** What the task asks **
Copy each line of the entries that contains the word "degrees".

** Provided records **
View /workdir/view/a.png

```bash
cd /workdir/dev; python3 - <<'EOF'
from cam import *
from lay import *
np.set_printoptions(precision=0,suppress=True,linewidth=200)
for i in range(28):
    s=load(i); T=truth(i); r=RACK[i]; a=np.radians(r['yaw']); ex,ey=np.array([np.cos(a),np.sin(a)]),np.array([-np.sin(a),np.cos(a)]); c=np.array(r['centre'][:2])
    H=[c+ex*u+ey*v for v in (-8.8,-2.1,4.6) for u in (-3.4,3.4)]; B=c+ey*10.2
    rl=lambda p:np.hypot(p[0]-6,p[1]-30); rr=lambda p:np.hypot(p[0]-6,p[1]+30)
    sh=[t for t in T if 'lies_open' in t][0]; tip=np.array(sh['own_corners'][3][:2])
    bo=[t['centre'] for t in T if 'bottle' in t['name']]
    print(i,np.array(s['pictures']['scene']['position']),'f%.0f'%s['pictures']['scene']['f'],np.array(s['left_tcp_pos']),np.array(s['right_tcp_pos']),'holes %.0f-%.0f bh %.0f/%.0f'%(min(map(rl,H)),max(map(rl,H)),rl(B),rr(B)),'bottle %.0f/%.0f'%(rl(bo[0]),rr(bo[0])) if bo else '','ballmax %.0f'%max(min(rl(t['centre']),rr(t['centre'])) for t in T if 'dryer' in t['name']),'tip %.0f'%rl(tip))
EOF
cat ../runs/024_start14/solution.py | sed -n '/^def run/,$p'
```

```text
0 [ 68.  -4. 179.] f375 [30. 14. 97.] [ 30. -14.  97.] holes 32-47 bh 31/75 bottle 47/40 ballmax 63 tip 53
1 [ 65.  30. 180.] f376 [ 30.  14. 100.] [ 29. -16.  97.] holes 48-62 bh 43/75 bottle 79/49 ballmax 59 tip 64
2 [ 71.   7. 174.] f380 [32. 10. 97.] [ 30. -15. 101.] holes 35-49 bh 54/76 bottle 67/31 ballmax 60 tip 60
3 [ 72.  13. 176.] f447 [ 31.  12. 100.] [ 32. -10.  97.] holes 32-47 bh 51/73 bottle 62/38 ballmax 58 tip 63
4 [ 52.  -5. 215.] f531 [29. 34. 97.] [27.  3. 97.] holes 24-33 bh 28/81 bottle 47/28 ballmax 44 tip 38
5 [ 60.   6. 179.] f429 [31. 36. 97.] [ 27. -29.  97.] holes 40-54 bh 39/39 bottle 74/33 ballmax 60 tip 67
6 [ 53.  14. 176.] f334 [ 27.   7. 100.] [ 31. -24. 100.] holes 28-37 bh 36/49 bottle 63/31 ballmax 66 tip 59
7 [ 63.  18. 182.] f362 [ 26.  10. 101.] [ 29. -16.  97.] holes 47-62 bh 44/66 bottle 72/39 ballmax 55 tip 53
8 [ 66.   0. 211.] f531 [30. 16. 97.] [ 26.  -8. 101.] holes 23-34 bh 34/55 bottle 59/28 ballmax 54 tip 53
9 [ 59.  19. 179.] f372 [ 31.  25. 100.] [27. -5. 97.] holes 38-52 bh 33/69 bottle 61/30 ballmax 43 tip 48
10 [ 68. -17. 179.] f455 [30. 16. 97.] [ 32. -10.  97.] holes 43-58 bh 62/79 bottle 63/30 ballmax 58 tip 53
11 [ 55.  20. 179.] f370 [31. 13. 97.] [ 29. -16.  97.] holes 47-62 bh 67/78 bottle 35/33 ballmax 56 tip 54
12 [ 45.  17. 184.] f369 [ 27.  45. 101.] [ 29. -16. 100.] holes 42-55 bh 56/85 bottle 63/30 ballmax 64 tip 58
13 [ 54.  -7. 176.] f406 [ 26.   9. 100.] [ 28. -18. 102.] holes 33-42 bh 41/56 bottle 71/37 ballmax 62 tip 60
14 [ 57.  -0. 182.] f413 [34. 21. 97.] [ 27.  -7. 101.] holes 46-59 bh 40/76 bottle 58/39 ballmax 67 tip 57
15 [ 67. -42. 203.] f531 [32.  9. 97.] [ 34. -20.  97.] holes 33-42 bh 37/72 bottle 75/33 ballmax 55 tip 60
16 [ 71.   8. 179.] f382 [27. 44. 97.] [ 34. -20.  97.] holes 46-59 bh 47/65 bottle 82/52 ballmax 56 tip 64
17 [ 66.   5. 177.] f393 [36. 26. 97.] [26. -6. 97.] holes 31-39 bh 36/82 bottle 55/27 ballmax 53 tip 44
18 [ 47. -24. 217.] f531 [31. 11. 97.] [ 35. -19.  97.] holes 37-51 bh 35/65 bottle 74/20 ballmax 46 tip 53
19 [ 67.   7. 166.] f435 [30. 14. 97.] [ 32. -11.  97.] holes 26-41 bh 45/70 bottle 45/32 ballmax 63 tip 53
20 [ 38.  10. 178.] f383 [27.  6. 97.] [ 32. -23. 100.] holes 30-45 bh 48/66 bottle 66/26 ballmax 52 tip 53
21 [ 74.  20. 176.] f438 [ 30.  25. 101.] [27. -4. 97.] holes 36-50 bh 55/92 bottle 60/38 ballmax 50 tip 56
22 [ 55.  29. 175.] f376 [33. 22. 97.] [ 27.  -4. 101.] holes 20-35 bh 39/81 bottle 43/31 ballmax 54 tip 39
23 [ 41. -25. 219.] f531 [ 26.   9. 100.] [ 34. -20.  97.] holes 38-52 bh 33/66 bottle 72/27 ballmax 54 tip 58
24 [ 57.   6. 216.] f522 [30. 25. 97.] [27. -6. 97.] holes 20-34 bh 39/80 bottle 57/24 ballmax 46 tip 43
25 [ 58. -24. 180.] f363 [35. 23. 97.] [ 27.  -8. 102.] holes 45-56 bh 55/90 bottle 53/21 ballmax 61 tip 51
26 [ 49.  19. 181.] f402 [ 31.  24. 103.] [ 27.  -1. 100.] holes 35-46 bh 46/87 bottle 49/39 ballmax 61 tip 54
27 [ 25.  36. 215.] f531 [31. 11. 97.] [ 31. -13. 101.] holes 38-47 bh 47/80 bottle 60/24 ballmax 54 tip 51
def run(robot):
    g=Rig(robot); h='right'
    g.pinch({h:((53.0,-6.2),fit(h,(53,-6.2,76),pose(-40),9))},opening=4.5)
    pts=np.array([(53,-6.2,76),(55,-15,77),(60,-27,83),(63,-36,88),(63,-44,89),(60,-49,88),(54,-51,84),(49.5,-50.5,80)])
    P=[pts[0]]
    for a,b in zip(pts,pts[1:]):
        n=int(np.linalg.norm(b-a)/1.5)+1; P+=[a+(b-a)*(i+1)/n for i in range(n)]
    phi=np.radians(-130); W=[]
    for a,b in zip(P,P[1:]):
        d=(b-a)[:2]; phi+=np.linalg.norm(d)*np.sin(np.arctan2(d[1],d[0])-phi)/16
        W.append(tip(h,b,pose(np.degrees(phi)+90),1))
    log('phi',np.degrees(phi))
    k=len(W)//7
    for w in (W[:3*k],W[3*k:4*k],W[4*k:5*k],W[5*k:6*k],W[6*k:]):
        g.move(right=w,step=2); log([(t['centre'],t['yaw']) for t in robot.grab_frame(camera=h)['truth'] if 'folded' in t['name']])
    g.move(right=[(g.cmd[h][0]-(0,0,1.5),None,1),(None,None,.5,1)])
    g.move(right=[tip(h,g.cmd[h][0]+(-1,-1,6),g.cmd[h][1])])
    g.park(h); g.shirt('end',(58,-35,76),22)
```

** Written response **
        W.append(tip(h,b,pose(np.degrees(phi)+90),1))
    log('phi',np.degrees(phi))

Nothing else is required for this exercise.